Habemus papam

Nous avons un pape ! Dans le film de Moretti, cette phrase rituelle à l’élection d’un nouveau pontife reste dans la gorge du cardinal censé annoncer la nouvelle. L’élu doute, ne sent pas la capacité de prendre cette responsabilité et fugue. C’est bien évidemment la panique au conclave et ce film joue sur les deux tableaux du doute et de la réaction des cardinaux pour raconter une histoire forte mêlée de farce.

Le début du film est déjà très drôle : les cardinaux sont filmés comme des gamins qui ne veulent pas que le voisin voit ce qui est écrit et tous redoutent d’être élus. Le nouveau pape élu (Piccoli) refusant de se montrer, on fait même venir un psychanalyste (Moretti) pour se sortir de la situation, mais il ne pourra pas grand chose. Le doute et la crainte sont plus forts que tout et terrassent le nouveau pape qui ne se sent décidément pas armé pour le rôle.

Le rôle de Piccoli est très intéressant, son personnage tout à fait crédible et sa réaction trouble le conclave car les cardinaux sont censés exprimer la voix de Dieu.
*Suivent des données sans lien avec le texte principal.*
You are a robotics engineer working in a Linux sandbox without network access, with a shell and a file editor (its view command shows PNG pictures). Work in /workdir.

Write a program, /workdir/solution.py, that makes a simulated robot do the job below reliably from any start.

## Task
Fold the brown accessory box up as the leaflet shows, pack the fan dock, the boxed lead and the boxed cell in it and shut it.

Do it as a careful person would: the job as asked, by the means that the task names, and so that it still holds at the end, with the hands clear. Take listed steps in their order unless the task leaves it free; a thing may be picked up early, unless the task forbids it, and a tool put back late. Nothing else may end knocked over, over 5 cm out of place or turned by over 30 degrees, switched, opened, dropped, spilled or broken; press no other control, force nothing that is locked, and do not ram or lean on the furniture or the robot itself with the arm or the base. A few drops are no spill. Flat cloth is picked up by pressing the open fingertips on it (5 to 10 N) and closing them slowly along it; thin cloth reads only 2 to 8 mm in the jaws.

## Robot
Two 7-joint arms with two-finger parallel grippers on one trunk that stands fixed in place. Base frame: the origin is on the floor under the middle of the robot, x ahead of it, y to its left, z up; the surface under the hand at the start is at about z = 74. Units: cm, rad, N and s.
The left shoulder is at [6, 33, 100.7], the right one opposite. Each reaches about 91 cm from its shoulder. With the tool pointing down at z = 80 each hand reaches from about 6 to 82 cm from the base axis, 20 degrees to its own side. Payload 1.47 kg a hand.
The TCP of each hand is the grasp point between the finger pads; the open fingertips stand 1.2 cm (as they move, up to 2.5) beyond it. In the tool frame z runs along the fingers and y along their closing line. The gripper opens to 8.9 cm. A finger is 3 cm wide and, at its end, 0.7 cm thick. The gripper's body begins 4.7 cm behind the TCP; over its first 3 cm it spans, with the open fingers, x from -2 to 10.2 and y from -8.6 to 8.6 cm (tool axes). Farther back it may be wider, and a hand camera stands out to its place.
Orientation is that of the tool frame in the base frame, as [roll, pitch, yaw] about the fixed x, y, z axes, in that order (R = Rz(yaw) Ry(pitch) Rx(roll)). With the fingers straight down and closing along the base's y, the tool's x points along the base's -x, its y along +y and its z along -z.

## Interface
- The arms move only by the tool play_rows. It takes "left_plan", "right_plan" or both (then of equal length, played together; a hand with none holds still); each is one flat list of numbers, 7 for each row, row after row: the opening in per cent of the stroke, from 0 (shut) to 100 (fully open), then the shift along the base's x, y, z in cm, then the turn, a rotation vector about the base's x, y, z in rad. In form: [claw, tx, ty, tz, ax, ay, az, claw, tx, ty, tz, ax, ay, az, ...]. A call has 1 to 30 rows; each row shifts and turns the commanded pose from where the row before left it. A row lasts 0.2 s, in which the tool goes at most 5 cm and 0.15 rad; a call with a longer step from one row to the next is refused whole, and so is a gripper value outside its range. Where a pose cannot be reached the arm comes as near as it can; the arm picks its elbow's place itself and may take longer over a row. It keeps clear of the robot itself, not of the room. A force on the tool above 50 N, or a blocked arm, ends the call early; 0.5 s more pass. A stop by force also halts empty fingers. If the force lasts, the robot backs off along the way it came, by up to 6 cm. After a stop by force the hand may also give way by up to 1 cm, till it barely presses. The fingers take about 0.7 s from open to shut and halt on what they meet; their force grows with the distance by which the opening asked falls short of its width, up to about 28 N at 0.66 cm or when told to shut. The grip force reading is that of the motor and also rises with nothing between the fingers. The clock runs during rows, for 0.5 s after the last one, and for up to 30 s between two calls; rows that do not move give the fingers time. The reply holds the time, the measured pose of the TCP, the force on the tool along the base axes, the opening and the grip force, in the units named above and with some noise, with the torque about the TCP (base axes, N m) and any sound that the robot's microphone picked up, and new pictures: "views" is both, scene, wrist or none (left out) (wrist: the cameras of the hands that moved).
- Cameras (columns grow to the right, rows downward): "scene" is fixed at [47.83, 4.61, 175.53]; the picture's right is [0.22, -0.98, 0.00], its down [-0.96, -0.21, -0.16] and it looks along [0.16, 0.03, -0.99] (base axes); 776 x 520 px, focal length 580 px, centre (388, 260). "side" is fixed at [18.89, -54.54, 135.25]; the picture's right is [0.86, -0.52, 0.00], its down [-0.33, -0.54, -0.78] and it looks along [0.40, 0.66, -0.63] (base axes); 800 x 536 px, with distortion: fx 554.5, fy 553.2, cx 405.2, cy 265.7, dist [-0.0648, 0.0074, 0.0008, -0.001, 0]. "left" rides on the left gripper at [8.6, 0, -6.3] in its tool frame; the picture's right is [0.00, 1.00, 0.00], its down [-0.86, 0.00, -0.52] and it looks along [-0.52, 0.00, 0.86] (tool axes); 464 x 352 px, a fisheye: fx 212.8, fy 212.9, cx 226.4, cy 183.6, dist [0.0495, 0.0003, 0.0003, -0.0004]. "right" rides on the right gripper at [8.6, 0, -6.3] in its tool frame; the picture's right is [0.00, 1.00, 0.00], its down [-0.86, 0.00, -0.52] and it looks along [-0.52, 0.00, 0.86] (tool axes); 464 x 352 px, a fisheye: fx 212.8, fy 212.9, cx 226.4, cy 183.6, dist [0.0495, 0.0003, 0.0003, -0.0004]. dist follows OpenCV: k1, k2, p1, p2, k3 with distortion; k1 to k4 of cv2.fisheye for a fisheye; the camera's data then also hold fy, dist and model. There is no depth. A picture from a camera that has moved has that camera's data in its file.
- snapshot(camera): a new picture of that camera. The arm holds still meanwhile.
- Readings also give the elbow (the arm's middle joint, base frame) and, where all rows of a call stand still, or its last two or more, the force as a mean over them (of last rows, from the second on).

Ce clin d’œil au dogme est renforcé quand un cardinal dit au psy qu’il n’ira pas en enfer car l’enfer est désert. L’autre culte, la psychanalyse, est aussi gentiment critiqué avec la psy qui voit une « carence de soins » chez tous ses patients.

Pour garder le secret, le psy est retenu dans le Vatican et il en profite pour observer et distraire ce petit monde. C’est souvent drôle et bien vu, parfois exagéré, mais ce coté comique permet d’avoir un film que ne prend pas la tête tout en traitant un grand sujet.